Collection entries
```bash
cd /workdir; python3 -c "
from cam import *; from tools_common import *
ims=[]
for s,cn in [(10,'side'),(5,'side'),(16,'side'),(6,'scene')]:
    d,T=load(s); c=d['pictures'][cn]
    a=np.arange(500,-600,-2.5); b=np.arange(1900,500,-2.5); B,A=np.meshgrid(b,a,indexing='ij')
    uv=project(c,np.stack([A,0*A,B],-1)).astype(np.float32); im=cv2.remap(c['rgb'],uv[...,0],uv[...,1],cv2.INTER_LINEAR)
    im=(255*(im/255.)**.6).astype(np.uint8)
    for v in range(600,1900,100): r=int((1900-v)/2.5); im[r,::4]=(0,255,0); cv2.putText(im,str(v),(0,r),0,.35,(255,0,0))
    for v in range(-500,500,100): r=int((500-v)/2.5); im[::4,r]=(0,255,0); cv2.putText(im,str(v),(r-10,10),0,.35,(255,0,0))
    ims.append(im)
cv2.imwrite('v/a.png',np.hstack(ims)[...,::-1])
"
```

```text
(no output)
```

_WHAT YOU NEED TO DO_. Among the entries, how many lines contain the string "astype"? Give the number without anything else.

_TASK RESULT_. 2